The evening was spent singing Christmas songs around the tree while eating cooked carrots, potatoes, and piles of buttered toast. The true spirit of the season enveloped the little home and laughter filled grandpa’s weary heart.  “We are nearly out of flour” Grandma Lulu whispered to Grandpa. “I know dear,” he replied. “I should get paid tomorrow.”  But he needed to shoot a goose for the Christmas table. On his way to work the next day, he left early to hunt the lake shore at dawn. The air was so cold, tears ran from his eyes and froze on his cheeks. With blurred vision, he searched the skies for geese. There were none. That night he rode the cold shoreline again with no luck.

On Christmas Eve, he left work early after getting his wages in a small brown envelope. It contained $16.43 in cash. Sixteen dollars and forty-three cents for one month’s work. He rode the shoreline for two hours that afternoon looking for any sign of geese Again, there were none. That night, Santa left some carefully and skillfully made wool stockings for the three boys. All crafted by Santa’s hard-working elves. The three girls each got blouses and a pair of beautiful blue stockings.

After the early morning happiness of Santa’s humble visit, grandpa bundled up and headed out in a heavy snow-storm, pedaling for the lake shore. He arrived near Chipman’s cornfield and stopped the bike when he heard a familiar noise. The distinct “ha-onk! ha-onk! ha-onk!” of nearby geese signaled a formation of  “honkers” flying low near the field. He scarcely had a moment to slip off his bike, grab his gun and roll into the bushy ditch bordering the field when a large flock of Canada Geese whistled overhead through the snow. He only had time to put two shells into his gun before they were directly above him. He jumped up and fired a shot directly at the lead goose. He saw it wobble…then stabilize its flight. He aimed at another goose at the back of the formation slowly disappearing into the falling snow and fired again! The flock was gone! He heard them “honk” loudly as they blended into the clouds and snow flying somewhere toward the lake.

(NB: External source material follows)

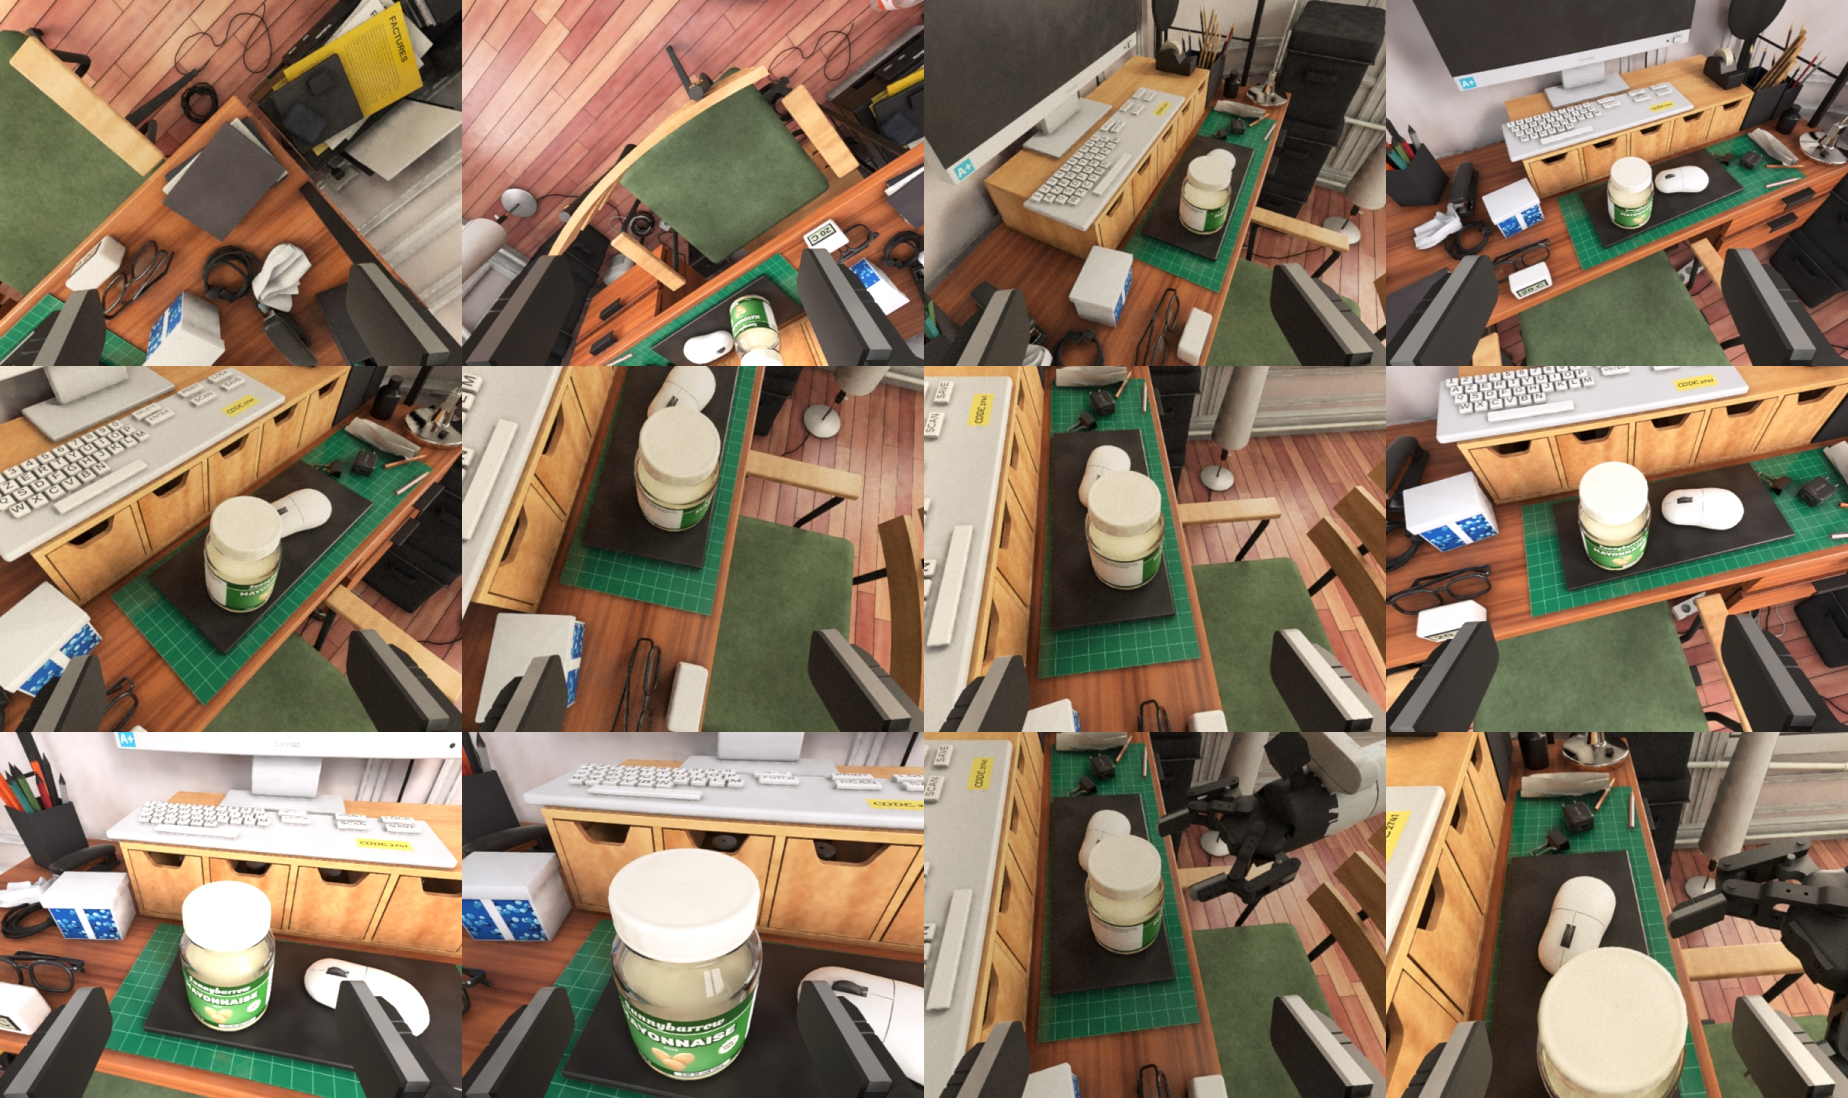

He walked slowly through the stubble of the cornfield in the direction the flock had disappeared. Suddenly, a large goose appeared through the ankle-deep snow on the ground thirty yards ahead.  It flopped slowly then was still. “Hooooray!”  He uttered a brief shout of joy. Then, just beyond the first goose, another big bird flopped slowly, then fell over still. Two shots! Two geese!

His bike ride home was the happiest he had experienced in months. Prayers of gratitude were offered and two delicious geese were consumed that afternoon as grandpa recited the details of his successful goose hunt to eager little faces surrounding the delicious Christmas Dinner table that memorable day in 1929.